Griffin Lotson, Commission Vice-Chair, is Chief Executive Officer of the non-profit Sams Memorial Community Economic Development, Inc., as well as manager of the nationally acclaimed Geechee Gullah Ring Shouters. A resident of Darien, GA, Lotson has traced his Gullah Geechee family history back seven generations. He has worked as a community input adviser with the National Park Service Low Country Gullah Culture Special Resource study and the Gullah Geechee Cultural Heritage Corridor Commission. Lotson has also worked with The Georgia Sea Island Singers, SICARS (Sapelo Island, GA), Penn Center (St. Helena Island, SC), the Coastal African American Action Network (GA), the St. Simons African American Heritage Coalition (GA) and Geechee Kunda (GA). Lotson has raised over $10 million with grants and other funding for communities in the area of cultural arts, economic development, housing and educational programs. Traveling to Sierra Leone, he served as special consultant to the Sierra Leone Africa Government chief protocol office of foreign affairs, working also with Professor Joseph Opala, Director of the Bunce Island Coalition and Isatu Smith, a Sierra Leonean who is the deputy director.  He also met with Gullah Kinship of Sierra Leone Africa.
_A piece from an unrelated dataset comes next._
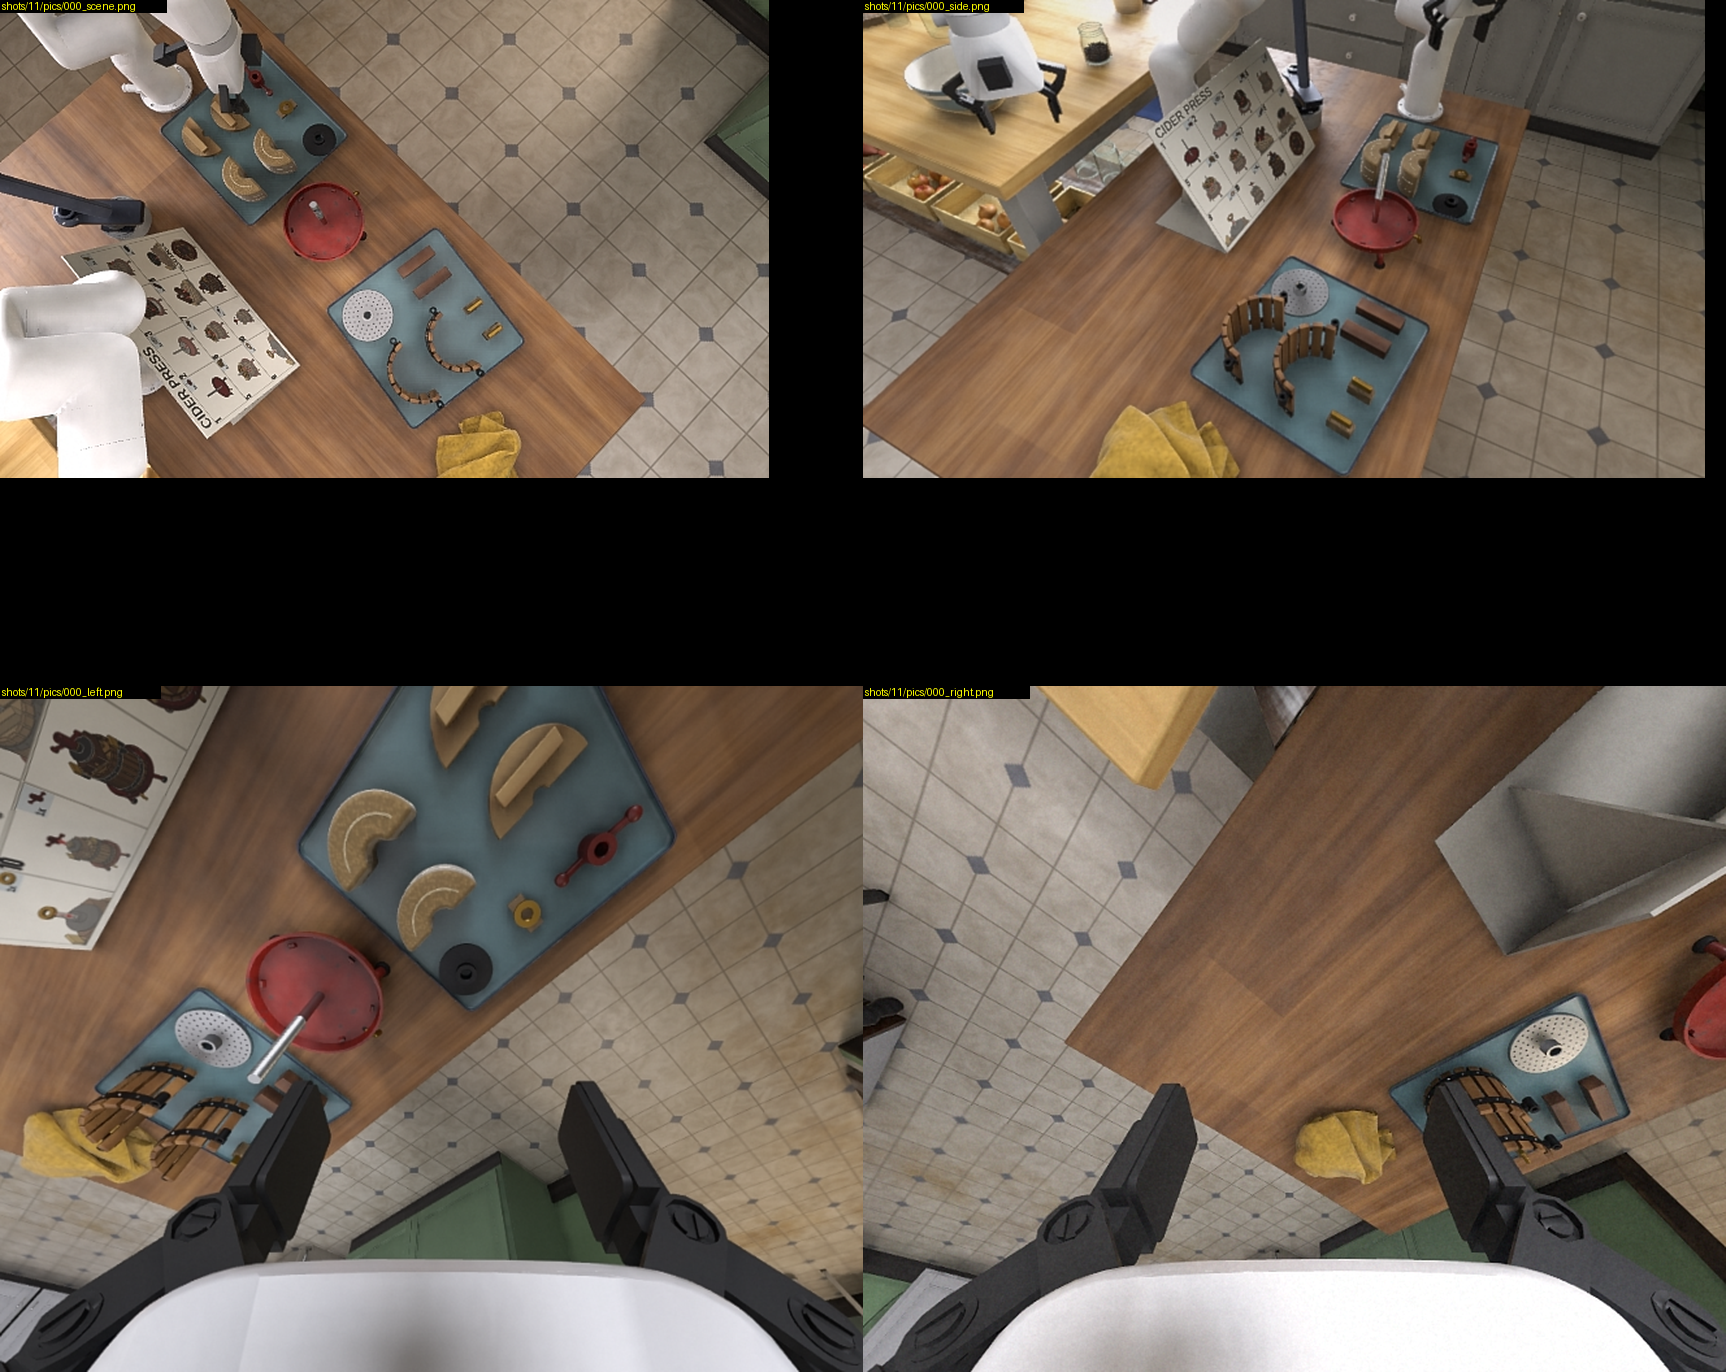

Jasper “Jazz” Watts, a Georgia native is currently living and working in Metro Atlanta with ancestors from Sapelo and St. Simon’s Island. Mr. Watts has been described as “a voice of reason” and “objective and diplomatic”. He has been credited with bringing information and resources to the long-time Sapelo residents seeking to stabilize their presence on the island.

 

​Florida

Meredith D. Hardy, Commission Treasurer, is an archeologist and Coordinator for Interpretation, Education, and Outreach for the Southeast Archeological Center in Tallahassee, FL, and the Cultural Resources Program Manager for Christiansted National Historic Site on St. Croix, U.S. Virgin Islands. Her research encompasses island and coastal communities, foodways, enslavement, and the emergence of creole societies. Since 1999 she has worked with Cumberland Island National Seashore to discover, interpret, and protect the African American archeological heritage within the park boundaries for the American public. Dr. Hardy makes archeological research accessible and relevant to global audiences by connecting events of the past with modern social issues. She works with NPS partners, the Smithsonian Museum of African American Heritage and Culture, and George Washington University on the Slave Wrecks Project, which combines maritime and terrestrial investigations with training, heritage protection, exhibits, and education. She has a Ph.D. from Florida State University, an MS from the University of New Orleans, and a B.A. from Indiana University.

Floyd Phillips was born in Tuscaloosa, Alabama in 1942, growing up during the height of segregation. Today, as President of the Friends of Lincolnville, and co-director of the Lincolnville Museum, along with his wife, Gayle. There, he teaches throngs of individuals from all over the world about African American history in St. Johns County, where Floyd has lived since 1998.

Eugene Emory, Ph.D., is Professor of Psychology at Emory University. Dr. Emory’s clinical and research interests are in developmental psychophysiology and neuropsychology. Dr. Emory was a recipient of the Research Scientist Development Award from the National Institute of Mental Health.